WASHINGTON – Congresswoman Jahana Hayes (CT-05) and Congressman Brian Fitzpatrick (PA-01) introduced bipartisan legislation designating and celebrating the week of April 25 through April 29, 2022, as “National Specialized Instructional Support Personnel Appreciation Week.” Schools are home to more than one million specialized instructional support personnel across the United States. This includes school counselors, social workers, psychologists, nurses, occupational and physical therapists, speech-language pathologists, audiologists, and more.

“Specialized instruction support staff are the unsung heroes of our schools. They work behind the scenes to ensure both students and teachers can succeed. I know it would have been impossible to do my job as a teacher without them,” said Congresswoman Hayes. “The road to full pandemic recovery warrants critical investments in school support systems. Students and families deserve access to robust networks of social workers, school psychologists, occupational therapists, counselors, nurses and more. Now is the time to reaffirm our national commitment to the work of support staff.”

“I am proud to once again join my colleague Rep. Hayes to introduce the Specialized Instructional Support Personnel (SISP) Week resolution,” said Congressman Fitzpatrick. “We must show our immense gratitude to the over one million men and women who serve as SISP and provide essential services to ensure our students have the resources they need to succeed.”

Support personnel provide students with prevention and early intervention services to reduce barriers to learning. Congresswoman Hayes and her colleagues commend these vital professionals who provide students with critical support at school.

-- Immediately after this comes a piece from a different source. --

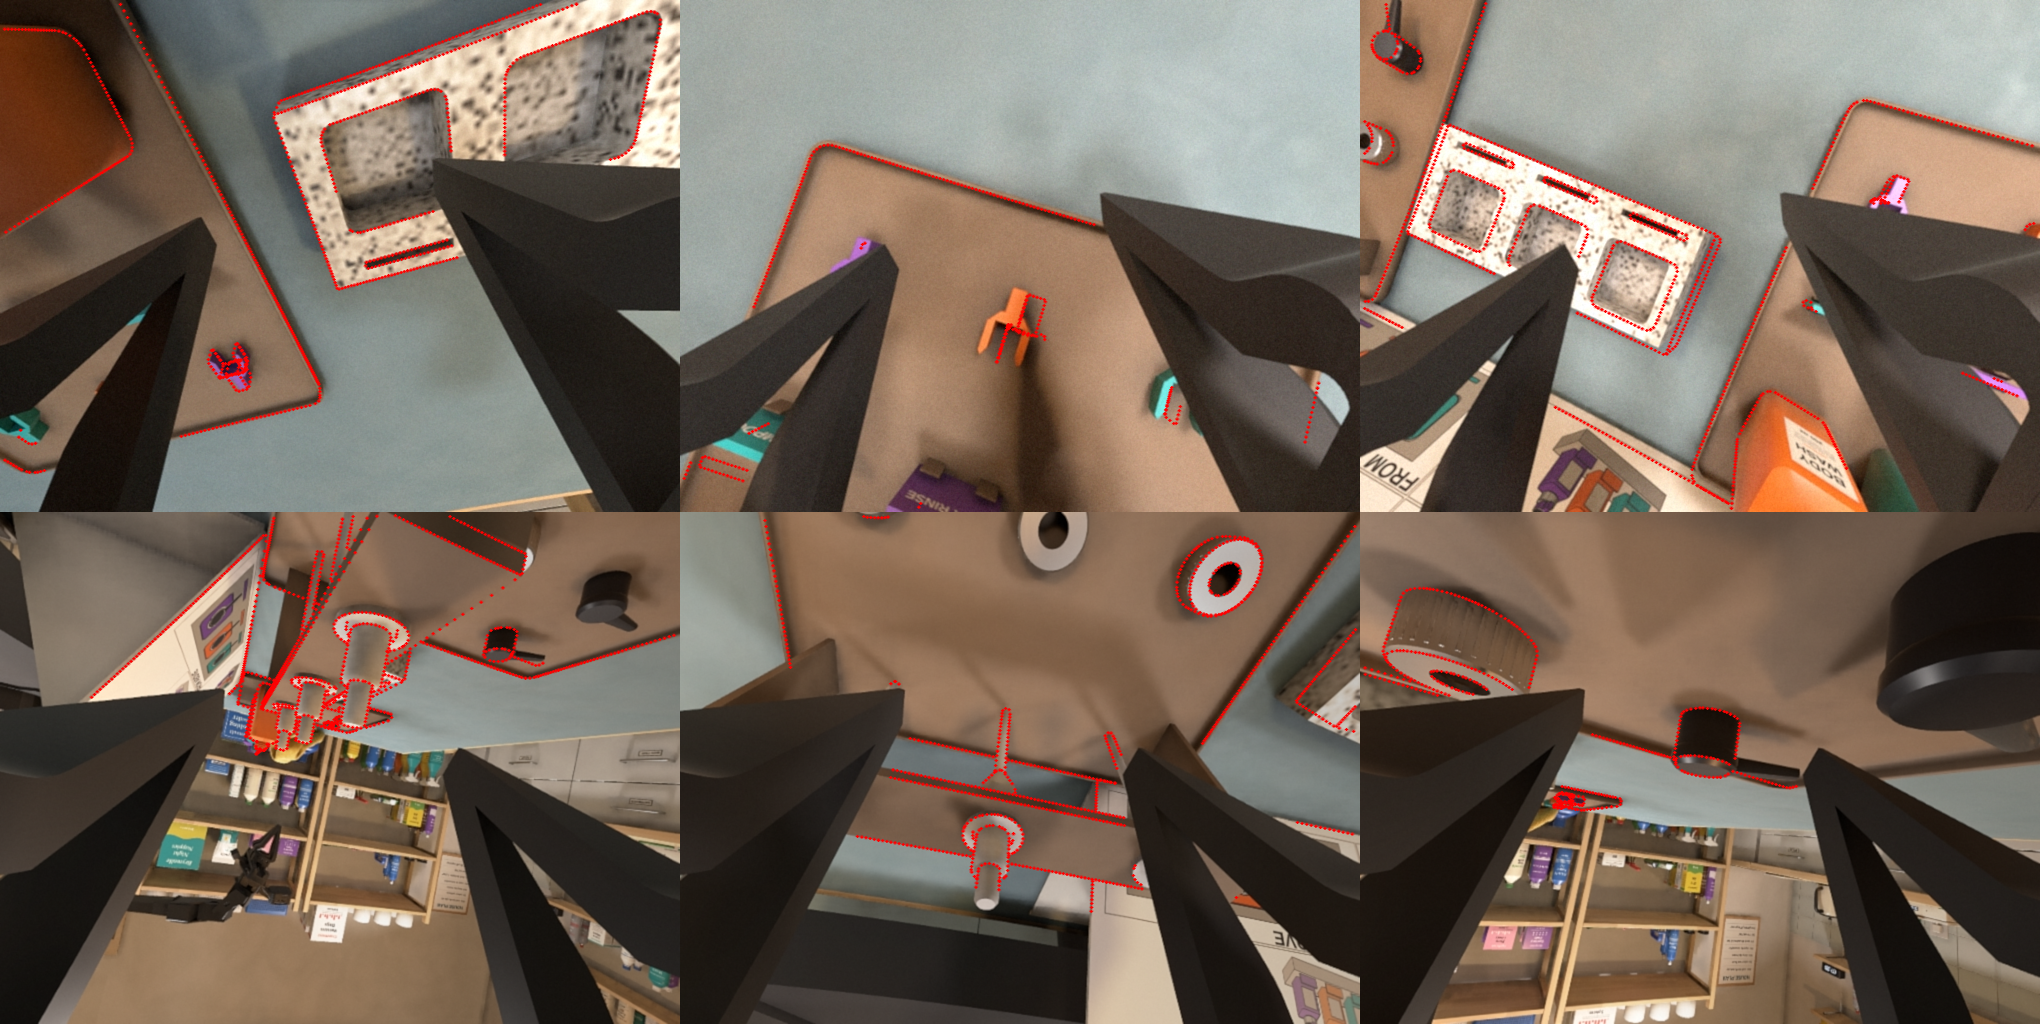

This resolution builds on the Save Education Jobs Act, a bill introduced by Congresswoman Hayes to save nearly 4 million education jobs, spur economic growth in the midst of an economic crisis and help mitigate the impacts of students’ learning loss as a result of the COVID-19 pandemic. Funding from the Save Education Jobs Act would go towards protecting the jobs of teachers, school leaders, school psychologists, social workers, nurses, bus drivers, paraprofessionals, librarians, and more. Local school districts would also be able to use this funding to hire more teachers for specialized instructional support personnel to meet their increased need during the unprecedented transition to hybrid or distance learning during the COVID-19 pandemic. 


Congresswoman Jahana Hayes sits on the Committees on Education & Labor and Agriculture and proudly represents Connecticut’s 5th District. She was a public school teacher in Connecticut for more than 15 years and was recognized in 2016 as the National Teacher of the Year.